Over half of renters (51%) had only been shown their tenancy agreement after they had put down money on the property, revealed Citizens Advice.
A survey carried out by the charity found that more than one-in-three (35%) were only told about additional fees that could be charged during their tenancy after putting down money. The organisation argued that the data highlights the ease with which tenants can be trapped into unfair contracts by agents and landlords, and then face heft penalties when the terms are breached.
Citizens Advice regularly sees unfair tenancy terms cropping up in contracts, ranging from a fine to keep a landlord updated with contact details, to a £50 charge for a written notice if a term is breached.
Furthermore, the survey found that 29% of renters would not feel confident negotiating terms and conditions of their tenancy agreement with their landlord, while almost one in four have received a tenancy contract they felt contained unfair terms, with 57% of them signing the contact anyway.

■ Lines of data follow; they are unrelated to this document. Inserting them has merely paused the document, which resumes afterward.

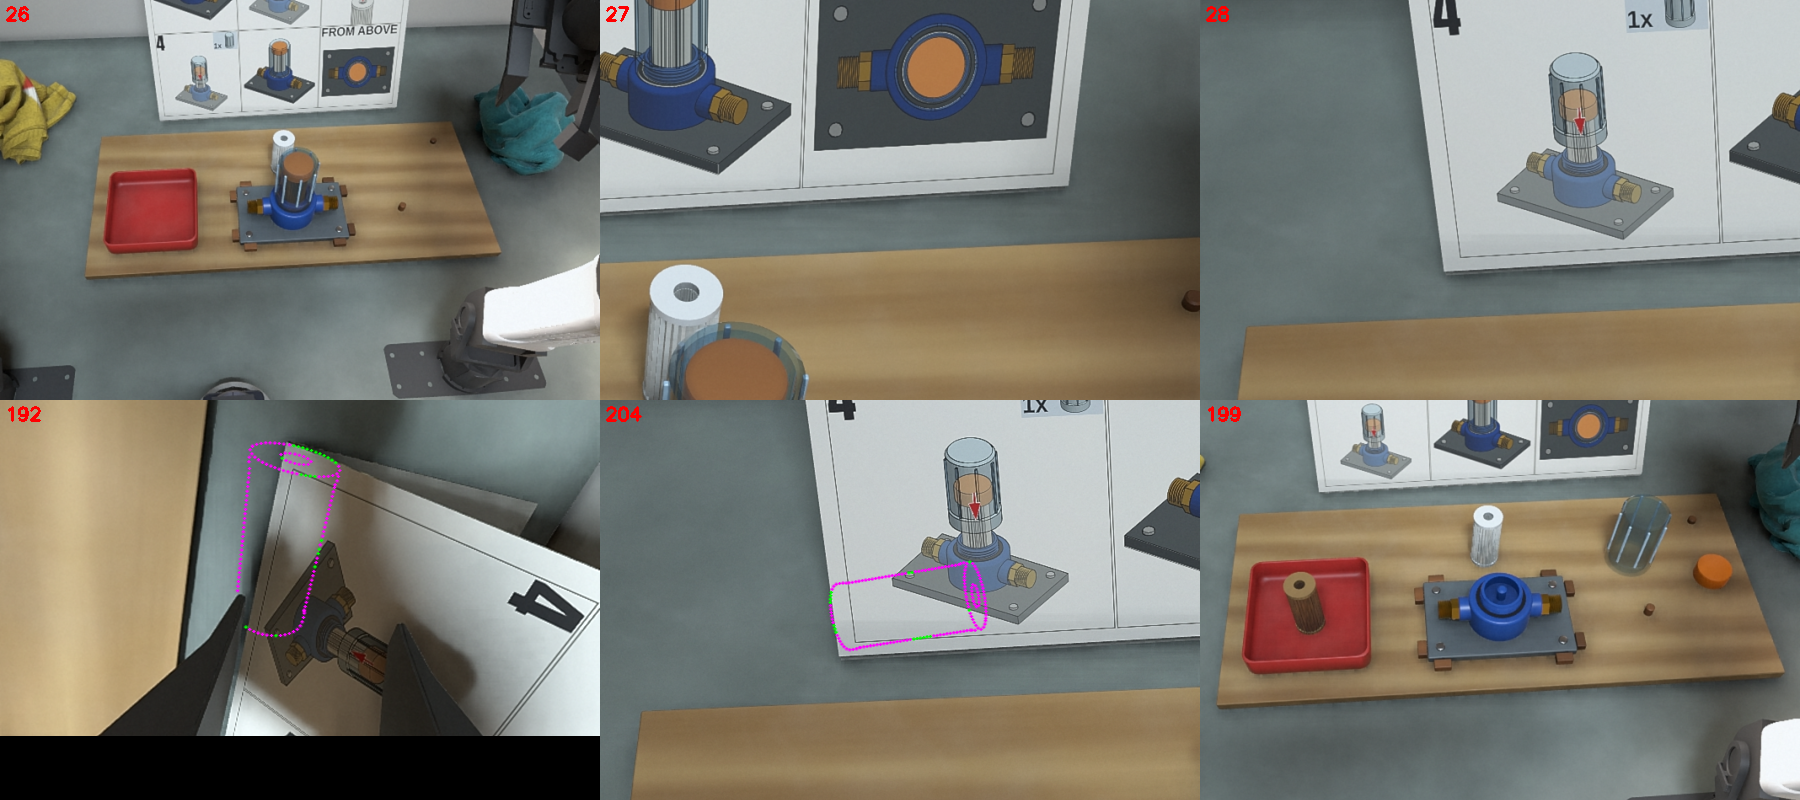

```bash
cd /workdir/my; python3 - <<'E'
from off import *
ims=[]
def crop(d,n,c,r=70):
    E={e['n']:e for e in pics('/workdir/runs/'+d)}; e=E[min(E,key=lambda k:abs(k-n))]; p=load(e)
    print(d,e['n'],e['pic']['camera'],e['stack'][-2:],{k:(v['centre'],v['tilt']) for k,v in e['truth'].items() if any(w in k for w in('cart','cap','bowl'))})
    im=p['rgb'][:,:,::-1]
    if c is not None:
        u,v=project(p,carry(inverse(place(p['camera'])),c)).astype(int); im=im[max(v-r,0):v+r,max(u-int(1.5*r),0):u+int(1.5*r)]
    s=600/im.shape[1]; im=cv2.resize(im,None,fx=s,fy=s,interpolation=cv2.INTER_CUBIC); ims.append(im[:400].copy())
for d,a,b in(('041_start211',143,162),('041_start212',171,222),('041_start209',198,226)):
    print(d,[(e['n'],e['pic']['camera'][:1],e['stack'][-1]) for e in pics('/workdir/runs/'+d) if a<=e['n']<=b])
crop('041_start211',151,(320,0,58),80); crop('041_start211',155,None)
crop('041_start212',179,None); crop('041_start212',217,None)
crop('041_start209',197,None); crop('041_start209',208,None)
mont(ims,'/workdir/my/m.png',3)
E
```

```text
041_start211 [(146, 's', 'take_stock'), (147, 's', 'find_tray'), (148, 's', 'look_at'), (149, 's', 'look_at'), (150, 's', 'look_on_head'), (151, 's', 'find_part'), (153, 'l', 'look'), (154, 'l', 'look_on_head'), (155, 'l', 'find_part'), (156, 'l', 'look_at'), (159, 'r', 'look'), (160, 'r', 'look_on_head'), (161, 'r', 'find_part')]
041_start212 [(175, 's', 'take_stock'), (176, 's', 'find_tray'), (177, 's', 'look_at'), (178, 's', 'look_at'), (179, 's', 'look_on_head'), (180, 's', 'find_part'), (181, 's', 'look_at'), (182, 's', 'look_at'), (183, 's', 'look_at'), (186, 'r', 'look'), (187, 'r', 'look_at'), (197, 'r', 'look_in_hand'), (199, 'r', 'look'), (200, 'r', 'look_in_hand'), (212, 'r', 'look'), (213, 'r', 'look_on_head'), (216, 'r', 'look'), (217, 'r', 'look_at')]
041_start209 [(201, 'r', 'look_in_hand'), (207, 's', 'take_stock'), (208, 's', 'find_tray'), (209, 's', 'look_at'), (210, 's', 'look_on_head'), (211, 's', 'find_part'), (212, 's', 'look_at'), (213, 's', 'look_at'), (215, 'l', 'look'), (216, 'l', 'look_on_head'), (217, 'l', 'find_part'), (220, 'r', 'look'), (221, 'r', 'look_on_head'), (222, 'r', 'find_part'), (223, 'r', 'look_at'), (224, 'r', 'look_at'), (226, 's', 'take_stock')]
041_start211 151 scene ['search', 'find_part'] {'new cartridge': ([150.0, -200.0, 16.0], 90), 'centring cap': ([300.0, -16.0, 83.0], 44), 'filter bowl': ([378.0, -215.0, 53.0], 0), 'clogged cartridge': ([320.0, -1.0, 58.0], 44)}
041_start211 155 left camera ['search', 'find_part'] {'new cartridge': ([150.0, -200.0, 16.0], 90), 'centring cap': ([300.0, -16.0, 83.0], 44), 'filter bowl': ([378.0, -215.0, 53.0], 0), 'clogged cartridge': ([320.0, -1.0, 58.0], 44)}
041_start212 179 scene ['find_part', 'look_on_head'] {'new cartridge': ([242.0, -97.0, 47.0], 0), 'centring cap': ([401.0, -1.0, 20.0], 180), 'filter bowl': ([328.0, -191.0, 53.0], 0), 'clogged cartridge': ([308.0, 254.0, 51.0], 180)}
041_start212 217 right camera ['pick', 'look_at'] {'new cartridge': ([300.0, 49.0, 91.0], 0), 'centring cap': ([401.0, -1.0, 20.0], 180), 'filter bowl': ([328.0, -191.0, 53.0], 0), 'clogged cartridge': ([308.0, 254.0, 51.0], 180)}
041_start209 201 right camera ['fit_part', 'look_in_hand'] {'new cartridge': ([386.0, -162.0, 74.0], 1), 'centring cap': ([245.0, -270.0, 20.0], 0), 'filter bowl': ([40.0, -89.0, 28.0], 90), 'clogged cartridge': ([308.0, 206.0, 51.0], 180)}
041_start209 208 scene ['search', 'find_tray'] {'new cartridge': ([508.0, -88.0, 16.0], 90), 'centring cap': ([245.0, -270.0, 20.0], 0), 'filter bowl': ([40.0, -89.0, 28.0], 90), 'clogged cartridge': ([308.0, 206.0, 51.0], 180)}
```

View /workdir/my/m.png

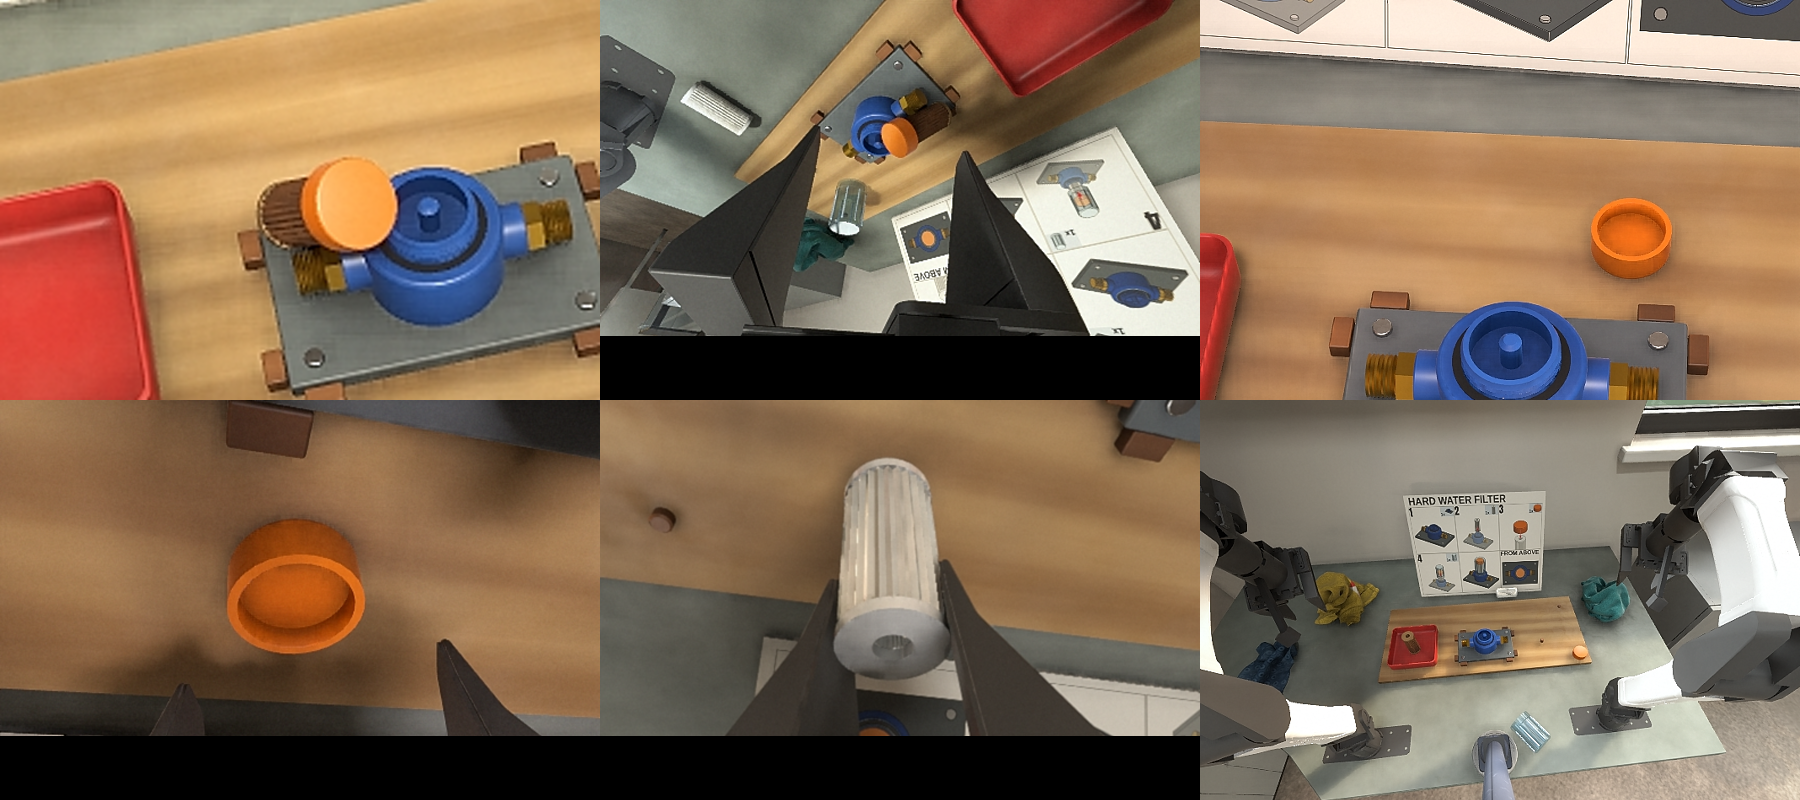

About 33% of renters admitted to signing a tenancy agreement with their landlord without fully understanding it, and 44% of renters with mental health problems signed their agreement without understanding it.
Citizens Advice said the “default fees” clause in the Tenant Fees Bill will mean “unscrupulous” landlords and agents can continue exploiting renters with unfair terms, therefore undermining the government’s aim to end unfair fees and practices.
The clause in the bill, before the House of Lords for its Second Reading today 10 October, would let landlords charge for “reasonable” costs when tenants “default” on a contract term.
Citizens Advice wants the government to significantly tighten this clause to give tenants and landlords greater clarity on what terms landlords can charge reasonable costs.
Citizens Advice chief executive Gillian Guy said: “In no other consumer market would people be asked to put down hundreds, or even thousands, of pounds before seeing the small print.
“Unscrupulous landlords and letting agents can take advantage of tenants, who lack real bargaining power in the private rented sector.
“Tenants shouldn’t be forced into a game of rental roulette, where they are putting down money on a contract they’ve not seen.
“For the Tenant Fees Bill to truly stamp out unfair fees as intended, the government must close the ‘default fees’ loophole.”